Earlier this month, Kraken closed its Abu Dhabi office, less than a year after it had obtained a local license to operate in the emirate. In December the exchange said it was leaving Japan by the end of January.

Perfumo said Kraken’s Abu Dhabi and Japan offices were small parts of the business. Now the company is looking to “hunker down and focus on the big core parts.” Instead of opening a large number of regional offices, Kraken is limiting the “depth of our services,” he said.

“So in some cases we might not offer access or funding with the local currency,” he said. “However, you might be in a particular region where if you have access to bitcoin you can still deposit that bitcoin to Kraken and use some of our other services where it applies.”

The San Francisco-based exchange, founded in 2011, serves millions of users in over 200 countries, according to CoinMarketCap.

Kraken is looking to expand in Europe and North America, according to Perfumo, who added the firm is looking to provide “as much possible global access” to the exchange’s services where they’re applicable. Currently, the exchange is open to U.S. residents except those in New York and Washington State.

Kraken, and other industry players, continue to navigate crypto’s slump.

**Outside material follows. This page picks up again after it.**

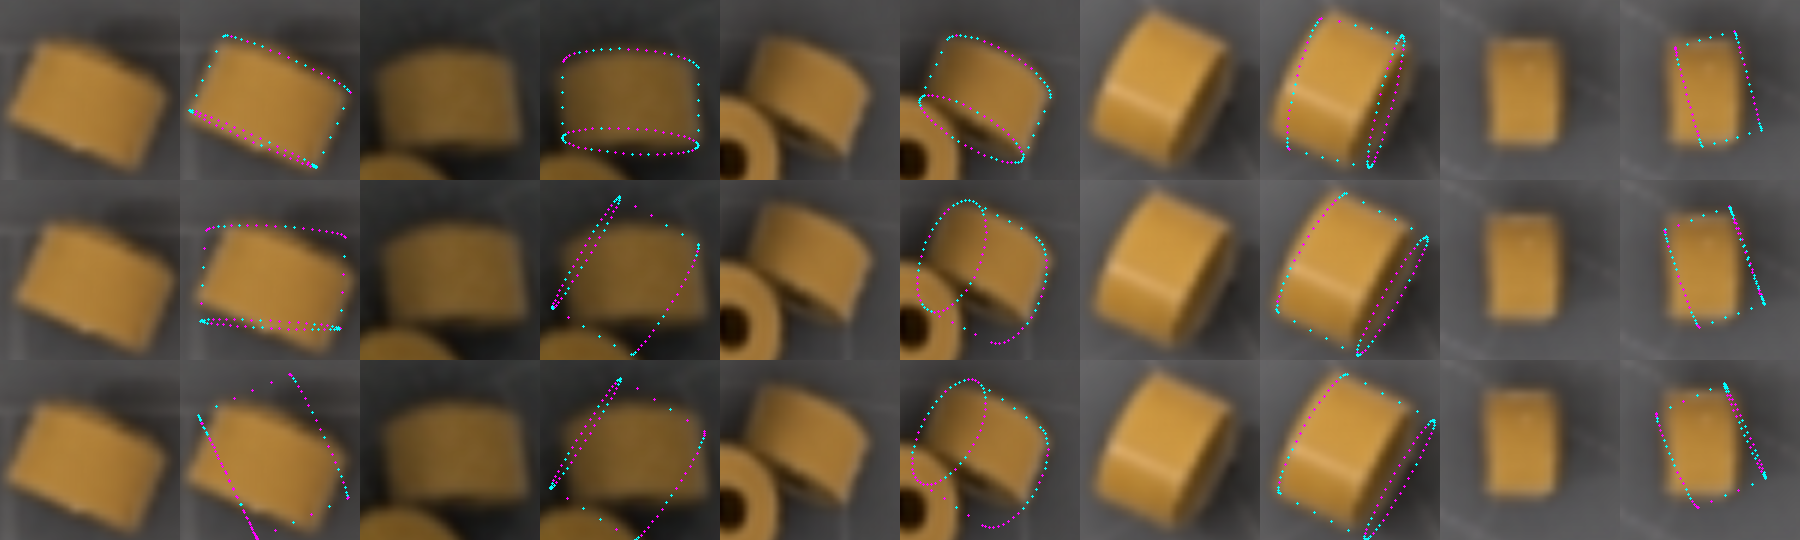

In November the exchange cut back 30% of its staff, or roughly 1,100 employees, because of the crypto industry’s market downturn.

Perfumo said Kraken is now looking to “focus and narrow its scope to parts of the business that are likely to drive the greatest amount of impact.”

It also wants to help rebuild “trust and reputation within the industry.” Kraken “specifically has had no material exposure to all of the volatility in the industry when it came to centralized firms collapsing throughout 2022.”

“We’re focused on that long-term vision to increase and to accelerate the adoption of cryptocurrency, and we’re focused on delivering a great client experience in the meantime,” Perfumo said. He added Kraken is “constantly focused on earning our clients trust every single day, day in day out, through things like proof of reserves, even before it mattered.”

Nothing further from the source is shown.